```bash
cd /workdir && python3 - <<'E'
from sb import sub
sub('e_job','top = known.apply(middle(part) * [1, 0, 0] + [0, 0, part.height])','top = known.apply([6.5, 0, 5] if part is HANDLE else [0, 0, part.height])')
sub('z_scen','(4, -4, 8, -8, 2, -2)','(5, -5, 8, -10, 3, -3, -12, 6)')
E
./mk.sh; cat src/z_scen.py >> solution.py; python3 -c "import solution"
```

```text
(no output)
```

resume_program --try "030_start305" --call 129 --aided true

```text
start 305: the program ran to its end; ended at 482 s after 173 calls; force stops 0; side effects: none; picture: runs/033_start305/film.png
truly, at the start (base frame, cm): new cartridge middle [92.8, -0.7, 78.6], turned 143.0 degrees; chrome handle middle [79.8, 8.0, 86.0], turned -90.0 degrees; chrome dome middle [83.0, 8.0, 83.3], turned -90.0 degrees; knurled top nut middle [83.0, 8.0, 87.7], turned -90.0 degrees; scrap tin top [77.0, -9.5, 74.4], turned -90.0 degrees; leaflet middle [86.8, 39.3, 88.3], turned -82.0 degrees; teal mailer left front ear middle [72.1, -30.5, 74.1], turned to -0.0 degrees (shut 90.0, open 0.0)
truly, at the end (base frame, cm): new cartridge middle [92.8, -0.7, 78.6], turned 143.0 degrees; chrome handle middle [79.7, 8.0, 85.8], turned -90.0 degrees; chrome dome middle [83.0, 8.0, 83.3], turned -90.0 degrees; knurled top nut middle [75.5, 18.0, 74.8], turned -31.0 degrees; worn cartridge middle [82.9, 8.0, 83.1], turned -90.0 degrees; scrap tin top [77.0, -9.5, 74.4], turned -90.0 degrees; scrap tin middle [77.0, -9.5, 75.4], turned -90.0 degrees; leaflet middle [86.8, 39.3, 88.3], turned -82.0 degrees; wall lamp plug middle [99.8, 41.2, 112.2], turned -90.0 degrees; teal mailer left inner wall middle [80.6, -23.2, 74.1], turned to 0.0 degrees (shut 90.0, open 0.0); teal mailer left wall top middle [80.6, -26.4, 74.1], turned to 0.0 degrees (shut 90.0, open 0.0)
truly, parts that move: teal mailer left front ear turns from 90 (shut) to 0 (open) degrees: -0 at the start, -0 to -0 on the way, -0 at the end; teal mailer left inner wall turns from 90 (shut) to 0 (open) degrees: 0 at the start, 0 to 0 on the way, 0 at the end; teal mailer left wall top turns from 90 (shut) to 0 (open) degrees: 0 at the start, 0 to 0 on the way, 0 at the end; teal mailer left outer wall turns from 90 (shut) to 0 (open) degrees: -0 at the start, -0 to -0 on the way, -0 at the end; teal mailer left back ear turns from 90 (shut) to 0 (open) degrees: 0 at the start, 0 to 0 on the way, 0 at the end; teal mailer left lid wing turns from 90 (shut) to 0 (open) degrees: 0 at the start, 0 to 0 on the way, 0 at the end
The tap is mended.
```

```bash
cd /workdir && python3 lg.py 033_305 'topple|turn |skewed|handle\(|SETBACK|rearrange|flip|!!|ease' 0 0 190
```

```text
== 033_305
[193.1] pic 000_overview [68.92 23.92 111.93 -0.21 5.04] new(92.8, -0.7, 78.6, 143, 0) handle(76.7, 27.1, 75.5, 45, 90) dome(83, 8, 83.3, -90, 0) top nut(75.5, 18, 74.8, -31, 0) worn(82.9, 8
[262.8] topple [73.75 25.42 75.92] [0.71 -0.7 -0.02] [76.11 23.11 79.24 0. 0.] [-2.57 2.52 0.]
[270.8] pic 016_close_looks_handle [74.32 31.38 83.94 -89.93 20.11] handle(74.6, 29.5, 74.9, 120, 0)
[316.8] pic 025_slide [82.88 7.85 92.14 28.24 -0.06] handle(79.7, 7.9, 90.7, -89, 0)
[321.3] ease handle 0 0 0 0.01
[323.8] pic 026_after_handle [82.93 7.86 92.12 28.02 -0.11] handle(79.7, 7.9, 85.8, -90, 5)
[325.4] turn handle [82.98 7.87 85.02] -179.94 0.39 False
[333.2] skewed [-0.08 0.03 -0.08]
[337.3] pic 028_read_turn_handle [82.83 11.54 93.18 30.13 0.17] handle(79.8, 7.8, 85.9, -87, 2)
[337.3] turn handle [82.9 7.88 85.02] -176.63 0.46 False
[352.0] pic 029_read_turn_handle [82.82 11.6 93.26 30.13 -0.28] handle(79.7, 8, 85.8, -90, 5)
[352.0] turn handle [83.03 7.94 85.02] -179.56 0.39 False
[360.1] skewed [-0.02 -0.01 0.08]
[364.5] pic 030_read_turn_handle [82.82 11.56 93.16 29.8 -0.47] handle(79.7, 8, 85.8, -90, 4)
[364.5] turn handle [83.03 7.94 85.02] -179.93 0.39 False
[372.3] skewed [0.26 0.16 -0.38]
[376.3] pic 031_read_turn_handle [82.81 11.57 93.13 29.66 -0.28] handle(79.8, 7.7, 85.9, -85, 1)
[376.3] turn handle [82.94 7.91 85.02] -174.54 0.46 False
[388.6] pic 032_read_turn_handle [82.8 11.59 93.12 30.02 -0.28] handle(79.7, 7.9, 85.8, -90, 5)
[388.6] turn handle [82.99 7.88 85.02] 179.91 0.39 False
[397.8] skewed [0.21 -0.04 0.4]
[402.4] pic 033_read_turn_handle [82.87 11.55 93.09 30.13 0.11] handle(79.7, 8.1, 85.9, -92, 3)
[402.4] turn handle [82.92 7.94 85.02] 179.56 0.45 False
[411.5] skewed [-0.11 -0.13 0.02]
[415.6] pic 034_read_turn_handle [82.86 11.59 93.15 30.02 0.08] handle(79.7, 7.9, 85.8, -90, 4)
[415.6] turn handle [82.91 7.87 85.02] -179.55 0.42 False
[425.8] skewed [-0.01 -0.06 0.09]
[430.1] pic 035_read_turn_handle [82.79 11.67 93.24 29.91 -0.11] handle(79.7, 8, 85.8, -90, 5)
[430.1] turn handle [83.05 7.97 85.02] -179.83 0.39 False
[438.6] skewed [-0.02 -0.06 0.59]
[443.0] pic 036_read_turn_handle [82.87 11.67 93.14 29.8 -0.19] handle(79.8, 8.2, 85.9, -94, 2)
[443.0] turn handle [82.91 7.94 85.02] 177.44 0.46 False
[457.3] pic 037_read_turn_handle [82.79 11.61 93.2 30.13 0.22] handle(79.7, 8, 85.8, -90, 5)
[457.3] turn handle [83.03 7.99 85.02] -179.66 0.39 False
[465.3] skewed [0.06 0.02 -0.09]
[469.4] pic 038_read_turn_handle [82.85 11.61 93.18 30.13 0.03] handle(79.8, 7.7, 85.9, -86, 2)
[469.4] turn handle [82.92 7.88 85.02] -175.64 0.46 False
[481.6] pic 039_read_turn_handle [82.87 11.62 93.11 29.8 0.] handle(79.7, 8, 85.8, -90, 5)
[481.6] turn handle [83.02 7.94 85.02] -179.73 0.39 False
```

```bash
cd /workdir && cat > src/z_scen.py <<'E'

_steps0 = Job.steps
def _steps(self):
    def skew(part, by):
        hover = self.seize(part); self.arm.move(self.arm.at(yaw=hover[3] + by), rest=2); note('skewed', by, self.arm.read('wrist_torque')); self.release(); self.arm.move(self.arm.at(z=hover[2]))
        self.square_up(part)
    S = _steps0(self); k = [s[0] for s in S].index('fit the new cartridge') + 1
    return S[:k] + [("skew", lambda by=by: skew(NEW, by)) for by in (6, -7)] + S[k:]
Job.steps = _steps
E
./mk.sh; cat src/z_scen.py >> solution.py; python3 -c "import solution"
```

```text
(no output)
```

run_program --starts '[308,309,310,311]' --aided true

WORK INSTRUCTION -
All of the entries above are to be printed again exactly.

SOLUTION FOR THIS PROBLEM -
```bash
cd /workdir && python3 - <<'E'
from sb import sub
sub('e_job','top = known.apply(middle(part) * [1, 0, 0] + [0, 0, part.height])','top = known.apply([6.5, 0, 5] if part is HANDLE else [0, 0, part.height])')
sub('z_scen','(4, -4, 8, -8, 2, -2)','(5, -5, 8, -10, 3, -3, -12, 6)')
E
./mk.sh; cat src/z_scen.py >> solution.py; python3 -c "import solution"
```

```text
(no output)
```

resume_program --try "030_start305" --call 129 --aided true

```text
start 305: the program ran to its end; ended at 482 s after 173 calls; force stops 0; side effects: none; picture: runs/033_start305/film.png
truly, at the start (base frame, cm): new cartridge middle [92.8, -0.7, 78.6], turned 143.0 degrees; chrome handle middle [79.8, 8.0, 86.0], turned -90.0 degrees; chrome dome middle [83.0, 8.0, 83.3], turned -90.0 degrees; knurled top nut middle [83.0, 8.0, 87.7], turned -90.0 degrees; scrap tin top [77.0, -9.5, 74.4], turned -90.0 degrees; leaflet middle [86.8, 39.3, 88.3], turned -82.0 degrees; teal mailer left front ear middle [72.1, -30.5, 74.1], turned to -0.0 degrees (shut 90.0, open 0.0)
truly, at the end (base frame, cm): new cartridge middle [92.8, -0.7, 78.6], turned 143.0 degrees; chrome handle middle [79.7, 8.0, 85.8], turned -90.0 degrees; chrome dome middle [83.0, 8.0, 83.3], turned -90.0 degrees; knurled top nut middle [75.5, 18.0, 74.8], turned -31.0 degrees; worn cartridge middle [82.9, 8.0, 83.1], turned -90.0 degrees; scrap tin top [77.0, -9.5, 74.4], turned -90.0 degrees; scrap tin middle [77.0, -9.5, 75.4], turned -90.0 degrees; leaflet middle [86.8, 39.3, 88.3], turned -82.0 degrees; wall lamp plug middle [99.8, 41.2, 112.2], turned -90.0 degrees; teal mailer left inner wall middle [80.6, -23.2, 74.1], turned to 0.0 degrees (shut 90.0, open 0.0); teal mailer left wall top middle [80.6, -26.4, 74.1], turned to 0.0 degrees (shut 90.0, open 0.0)
truly, parts that move: teal mailer left front ear turns from 90 (shut) to 0 (open) degrees: -0 at the start, -0 to -0 on the way, -0 at the end; teal mailer left inner wall turns from 90 (shut) to 0 (open) degrees: 0 at the start, 0 to 0 on the way, 0 at the end; teal mailer left wall top turns from 90 (shut) to 0 (open) degrees: 0 at the start, 0 to 0 on the way, 0 at the end; teal mailer left outer wall turns from 90 (shut) to 0 (open) degrees: -0 at the start, -0 to -0 on the way, -0 at the end; teal mailer left back ear turns from 90 (shut) to 0 (open) degrees: 0 at the start, 0 to 0 on the way, 0 at the end; teal mailer left lid wing turns from 90 (shut) to 0 (open) degrees: 0 at the start, 0 to 0 on the way, 0 at the end
The tap is mended.
```

```bash
cd /workdir && python3 lg.py 033_305 'topple|turn |skewed|handle\(|SETBACK|rearrange|flip|!!|ease' 0 0 190
```

```text
== 033_305
[193.1] pic 000_overview [68.92 23.92 111.93 -0.21 5.04] new(92.8, -0.7, 78.6, 143, 0) handle(76.7, 27.1, 75.5, 45, 90) dome(83, 8, 83.3, -90, 0) top nut(75.5, 18, 74.8, -31, 0) worn(82.9, 8
[262.8] topple [73.75 25.42 75.92] [0.71 -0.7 -0.02] [76.11 23.11 79.24 0. 0.] [-2.57 2.52 0.]
[270.8] pic 016_close_looks_handle [74.32 31.38 83.94 -89.93 20.11] handle(74.6, 29.5, 74.9, 120, 0)
[316.8] pic 025_slide [82.88 7.85 92.14 28.24 -0.06] handle(79.7, 7.9, 90.7, -89, 0)
[321.3] ease handle 0 0 0 0.01
[323.8] pic 026_after_handle [82.93 7.86 92.12 28.02 -0.11] handle(79.7, 7.9, 85.8, -90, 5)
[325.4] turn handle [82.98 7.87 85.02] -179.94 0.39 False
[333.2] skewed [-0.08 0.03 -0.08]
[337.3] pic 028_read_turn_handle [82.83 11.54 93.18 30.13 0.17] handle(79.8, 7.8, 85.9, -87, 2)
[337.3] turn handle [82.9 7.88 85.02] -176.63 0.46 False
[352.0] pic 029_read_turn_handle [82.82 11.6 93.26 30.13 -0.28] handle(79.7, 8, 85.8, -90, 5)
[352.0] turn handle [83.03 7.94 85.02] -179.56 0.39 False
[360.1] skewed [-0.02 -0.01 0.08]
[364.5] pic 030_read_turn_handle [82.82 11.56 93.16 29.8 -0.47] handle(79.7, 8, 85.8, -90, 4)
[364.5] turn handle [83.03 7.94 85.02] -179.93 0.39 False
[372.3] skewed [0.26 0.16 -0.38]
[376.3] pic 031_read_turn_handle [82.81 11.57 93.13 29.66 -0.28] handle(79.8, 7.7, 85.9, -85, 1)
[376.3] turn handle [82.94 7.91 85.02] -174.54 0.46 False
[388.6] pic 032_read_turn_handle [82.8 11.59 93.12 30.02 -0.28] handle(79.7, 7.9, 85.8, -90, 5)
[388.6] turn handle [82.99 7.88 85.02] 179.91 0.39 False
[397.8] skewed [0.21 -0.04 0.4]
[402.4] pic 033_read_turn_handle [82.87 11.55 93.09 30.13 0.11] handle(79.7, 8.1, 85.9, -92, 3)
[402.4] turn handle [82.92 7.94 85.02] 179.56 0.45 False
[411.5] skewed [-0.11 -0.13 0.02]
[415.6] pic 034_read_turn_handle [82.86 11.59 93.15 30.02 0.08] handle(79.7, 7.9, 85.8, -90, 4)
[415.6] turn handle [82.91 7.87 85.02] -179.55 0.42 False
[425.8] skewed [-0.01 -0.06 0.09]
[430.1] pic 035_read_turn_handle [82.79 11.67 93.24 29.91 -0.11] handle(79.7, 8, 85.8, -90, 5)
[430.1] turn handle [83.05 7.97 85.02] -179.83 0.39 False
[438.6] skewed [-0.02 -0.06 0.59]
[443.0] pic 036_read_turn_handle [82.87 11.67 93.14 29.8 -0.19] handle(79.8, 8.2, 85.9, -94, 2)
[443.0] turn handle [82.91 7.94 85.02] 177.44 0.46 False
[457.3] pic 037_read_turn_handle [82.79 11.61 93.2 30.13 0.22] handle(79.7, 8, 85.8, -90, 5)
[457.3] turn handle [83.03 7.99 85.02] -179.66 0.39 False
[465.3] skewed [0.06 0.02 -0.09]
[469.4] pic 038_read_turn_handle [82.85 11.61 93.18 30.13 0.03] handle(79.8, 7.7, 85.9, -86, 2)
[469.4] turn handle [82.92 7.88 85.02] -175.64 0.46 False
[481.6] pic 039_read_turn_handle [82.87 11.62 93.11 29.8 0.] handle(79.7, 8, 85.8, -90, 5)
[481.6] turn handle [83.02 7.94 85.02] -179.73 0.39 False
```

```bash
cd /workdir && cat > src/z_scen.py <<'E'

_steps0 = Job.steps
def _steps(self):
    def skew(part, by):
        hover = self.seize(part); self.arm.move(self.arm.at(yaw=hover[3] + by), rest=2); note('skewed', by, self.arm.read('wrist_torque')); self.release(); self.arm.move(self.arm.at(z=hover[2]))
        self.square_up(part)
    S = _steps0(self); k = [s[0] for s in S].index('fit the new cartridge') + 1
    return S[:k] + [("skew", lambda by=by: skew(NEW, by)) for by in (6, -7)] + S[k:]
Job.steps = _steps
E
./mk.sh; cat src/z_scen.py >> solution.py; python3 -c "import solution"
```

```text
(no output)
```

run_program --starts '[308,309,310,311]' --aided true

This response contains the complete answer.